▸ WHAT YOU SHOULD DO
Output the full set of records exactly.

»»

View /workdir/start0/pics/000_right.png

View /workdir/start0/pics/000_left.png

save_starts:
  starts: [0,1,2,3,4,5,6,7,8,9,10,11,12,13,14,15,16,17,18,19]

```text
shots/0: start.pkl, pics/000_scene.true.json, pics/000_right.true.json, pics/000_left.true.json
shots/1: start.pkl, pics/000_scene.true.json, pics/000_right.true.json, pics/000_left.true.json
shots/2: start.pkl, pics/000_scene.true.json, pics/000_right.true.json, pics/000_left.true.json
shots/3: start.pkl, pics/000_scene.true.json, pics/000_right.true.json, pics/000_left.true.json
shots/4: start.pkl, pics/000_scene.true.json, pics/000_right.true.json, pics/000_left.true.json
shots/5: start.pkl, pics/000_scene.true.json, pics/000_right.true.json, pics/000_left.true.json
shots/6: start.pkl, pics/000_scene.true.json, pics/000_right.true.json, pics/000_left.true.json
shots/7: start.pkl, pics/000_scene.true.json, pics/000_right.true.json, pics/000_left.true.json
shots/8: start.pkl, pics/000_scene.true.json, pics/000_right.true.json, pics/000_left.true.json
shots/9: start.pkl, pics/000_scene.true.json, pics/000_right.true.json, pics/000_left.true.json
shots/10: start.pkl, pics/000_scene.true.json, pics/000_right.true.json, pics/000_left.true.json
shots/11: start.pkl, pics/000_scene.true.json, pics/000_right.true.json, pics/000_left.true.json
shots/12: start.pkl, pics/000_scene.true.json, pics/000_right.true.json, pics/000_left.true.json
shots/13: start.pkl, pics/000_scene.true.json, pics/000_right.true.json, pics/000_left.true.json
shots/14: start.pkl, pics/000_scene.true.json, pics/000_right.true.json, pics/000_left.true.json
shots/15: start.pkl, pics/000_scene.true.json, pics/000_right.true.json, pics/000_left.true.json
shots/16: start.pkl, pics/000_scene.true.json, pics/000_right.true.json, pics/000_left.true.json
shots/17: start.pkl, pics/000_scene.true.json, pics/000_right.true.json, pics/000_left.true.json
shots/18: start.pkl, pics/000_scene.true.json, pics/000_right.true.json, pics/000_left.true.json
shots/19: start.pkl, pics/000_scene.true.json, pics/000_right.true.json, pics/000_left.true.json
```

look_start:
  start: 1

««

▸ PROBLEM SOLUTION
View /workdir/start0/pics/000_right.png

View /workdir/start0/pics/000_left.png

save_starts:
  starts: [0,1,2,3,4,5,6,7,8,9,10,11,12,13,14,15,16,17,18,19]

```text
shots/0: start.pkl, pics/000_scene.true.json, pics/000_right.true.json, pics/000_left.true.json
shots/1: start.pkl, pics/000_scene.true.json, pics/000_right.true.json, pics/000_left.true.json
shots/2: start.pkl, pics/000_scene.true.json, pics/000_right.true.json, pics/000_left.true.json
shots/3: start.pkl, pics/000_scene.true.json, pics/000_right.true.json, pics/000_left.true.json
shots/4: start.pkl, pics/000_scene.true.json, pics/000_right.true.json, pics/000_left.true.json
shots/5: start.pkl, pics/000_scene.true.json, pics/000_right.true.json, pics/000_left.true.json
shots/6: start.pkl, pics/000_scene.true.json, pics/000_right.true.json, pics/000_left.true.json
shots/7: start.pkl, pics/000_scene.true.json, pics/000_right.true.json, pics/000_left.true.json
shots/8: start.pkl, pics/000_scene.true.json, pics/000_right.true.json, pics/000_left.true.json
shots/9: start.pkl, pics/000_scene.true.json, pics/000_right.true.json, pics/000_left.true.json
shots/10: start.pkl, pics/000_scene.true.json, pics/000_right.true.json, pics/000_left.true.json
shots/11: start.pkl, pics/000_scene.true.json, pics/000_right.true.json, pics/000_left.true.json
shots/12: start.pkl, pics/000_scene.true.json, pics/000_right.true.json, pics/000_left.true.json
shots/13: start.pkl, pics/000_scene.true.json, pics/000_right.true.json, pics/000_left.true.json
shots/14: start.pkl, pics/000_scene.true.json, pics/000_right.true.json, pics/000_left.true.json
shots/15: start.pkl, pics/000_scene.true.json, pics/000_right.true.json, pics/000_left.true.json
shots/16: start.pkl, pics/000_scene.true.json, pics/000_right.true.json, pics/000_left.true.json
shots/17: start.pkl, pics/000_scene.true.json, pics/000_right.true.json, pics/000_left.true.json
shots/18: start.pkl, pics/000_scene.true.json, pics/000_right.true.json, pics/000_left.true.json
shots/19: start.pkl, pics/000_scene.true.json, pics/000_right.true.json, pics/000_left.true.json
```

look_start:
  start: 1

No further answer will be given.